25C’est la raison pour laquelle Sosnowski se sent embarrassé du terme même de « traduction ». Il cherche la solution dans la philosophie : la traduction est comme le temps, et on sait ce que disait saint Augustin à ce sujet :« Si personne ne me le demande, je le sais, mais si on me le demande et que je veuille l’expliquer, je ne sais plus31. » Il s’ensuit que la « traduction » est une activité, un fragment de la vie en train de s’accomplir, en un sens au-delà de la connaissance du traducteur, comme les fonctions de notre corps, auxquelles d’habitude nous ne pensons pas. D’après l’auteur de Konwój [Convoi], « le mot “traduction” n’est pas pleinement traduisible, ni d’une langue à une autre, ni du temps au temps32 ». Cette idée a été déclenchée, comme on le sait, par le texte d’Ezra Pound qui est une traduction du poème de Properce (selon certains critiques une traduction totalement manquée et erronée ; selon d’autres, p.ex. d’après T.S. Eliot, une traduction réussie mais hasardeuse) ou qui ne l’est pas (comme l’affirmait Pound lui-même).

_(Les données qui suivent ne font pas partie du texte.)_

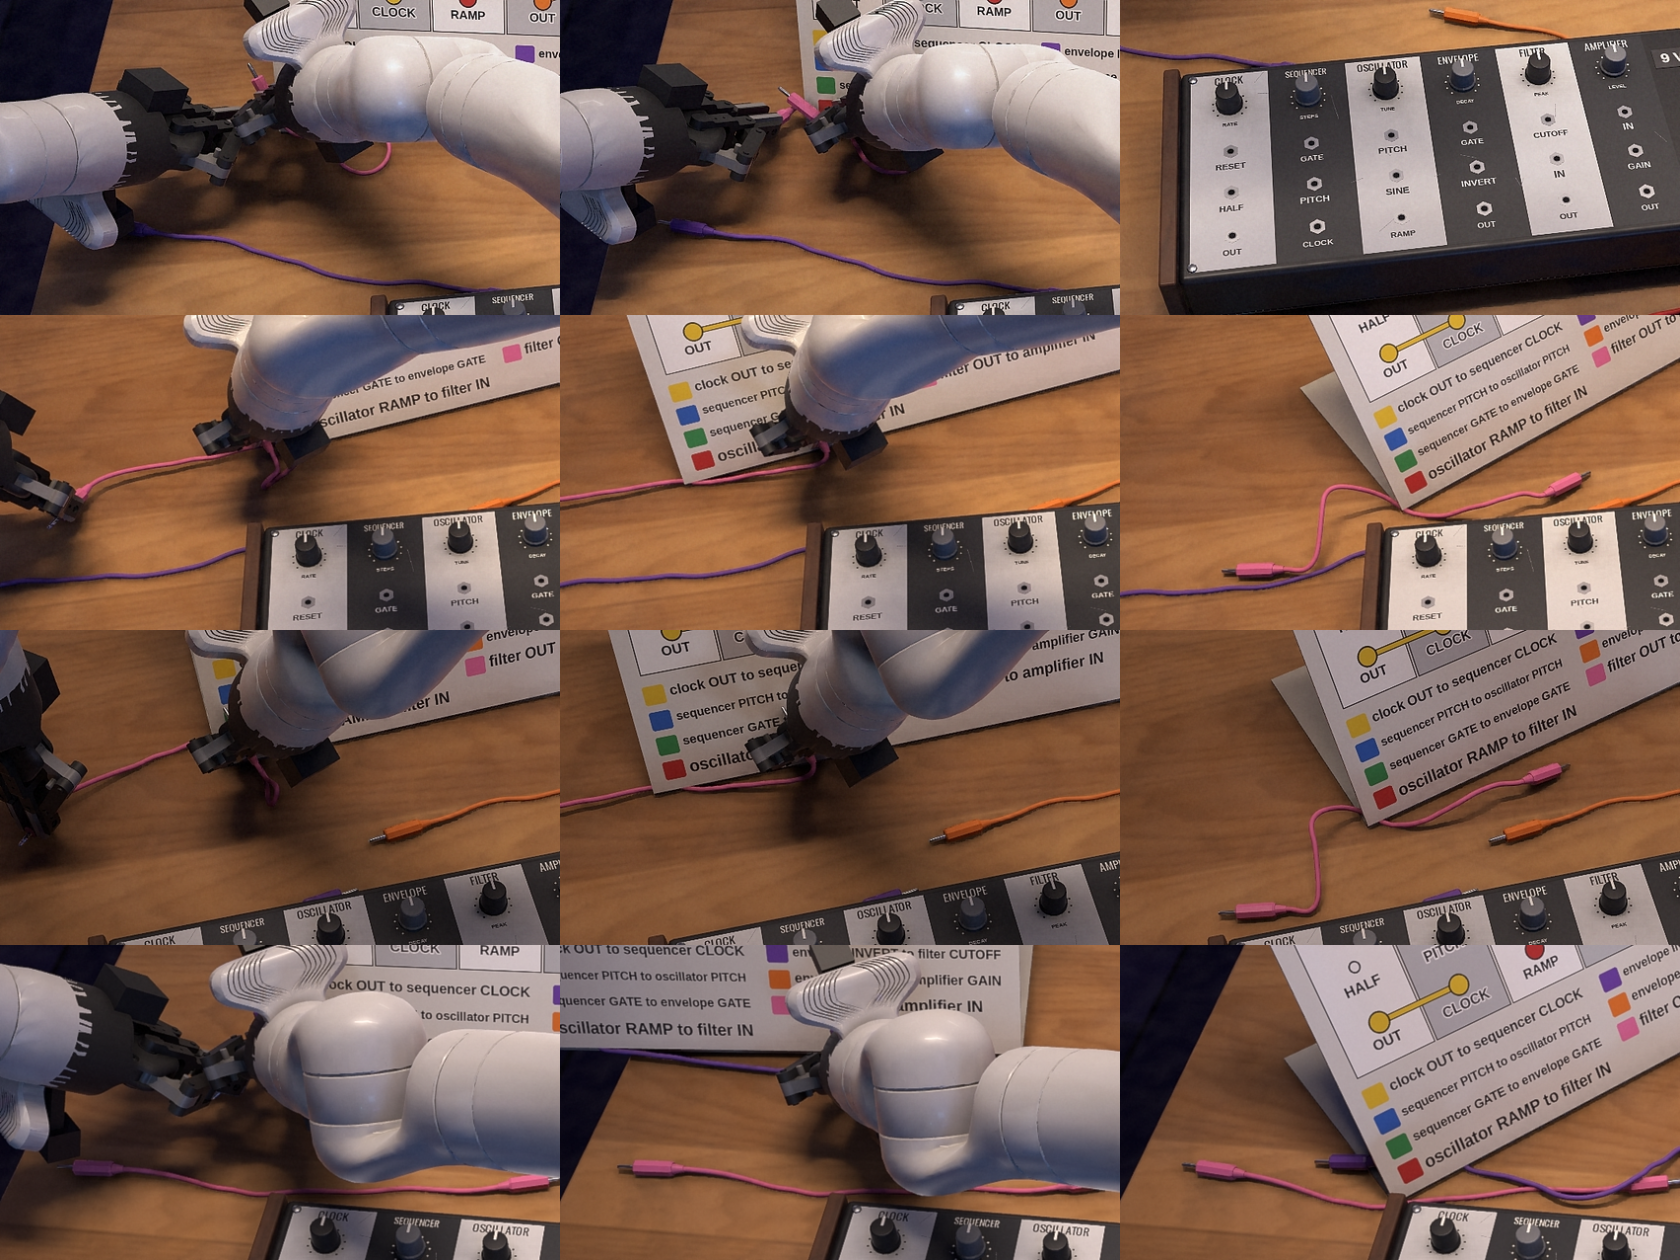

Le problème concerne donc la notion même de traduction et les limites de son application. Andrzej Sosnowski propose une solution : tout en admettant qu’il existe une histoire de la traduction, il ajoute que « ce n’est pas une histoire universelle et supralinguistique, mais une histoire idiomatique et régionale33 ».La traduction est donc toujours une transmission locale tenant compte des conditions et circonstances historiques liées à une langue locale ; en effet, ce qui restera pour les uns une « traduction » sera pour les autres une « paraphrase », une « imitation », une « polonisation ». Il est important, affirme Sosnowski, de rappeler également la deuxième signification du mot « transmission » : le texte original et la traduction se propulsent l’un l’autre, se mettent en mouvement et fixent le rythme harmonisé. Bref, il ne s’agit pas de rester fidèlement proche de l’original, mais de se laisser vibrer dans un mouvement de rotation à la vitesse appropriée.

26Dans cette situation, le texte traduit sera forcément plus proche de la langue et de la culture du traducteur que de celles de l’auteur. Un tel texte peut surprendre par le degré de l’aisance de la traduction, mais pas par l’aisance de la parole poétique avec laquelle il développera les possibilités sémantiques et syntaxiques du langage du traducteur. C’est ainsi que Magda Heydel voit les traductions de Stanisław Barańczak et Seamus Heaney. En commentant leurs traductions des Thrènes de Jan Kochanowski, Heydel privilégie le rôle du destinataire des traductions : le lecteur anglophone est censé percevoir le texte de Kochanowski comme une œuvre poétique à part entière, bien inscrite dans les traditions de la rhétorique et de la forme de la poésie anglaise. Lorsqu’on ne connaît pas la langue source, la traduction doit s’adapter aux connaissances et à la sensibilité du lecteur en desserrant les liens étroits avec l’original. Comme l’écrit Heydel : « Elle doit devenir indépendante en tant qu’objet d’interprétation, c’est-à-dire en tant qu’œuvre d’art34 ». Cela signifie la fin du littéralisme, bien que — ajoutons-le à nos risques et périls — on puisse garder ce concept s’il était orienté différemment. Le « littéralisme » compris non comme une fidélité au dictionnaire, mais comme un mouvement vers des significations libérées du contexte original. Le « littéralisme » non comme « dosłownikowość » (« un dictionnarisme »), mais comme un tournant vers le mot dans sa liberté, dont l’horizon est déterminé non par la culture du texte original, mais par la culture de l’univers du destinataire de la traduction. Revenons au texte de Magda Heydel et à sa conclusion : « Un poème traduit [...] ne peut pas perdre l’élégance et la beauté de l’original, mais devrait les transférer dans un contexte culturel différent, souvent par des moyens différents des ceux utilisés dans le texte original35 ».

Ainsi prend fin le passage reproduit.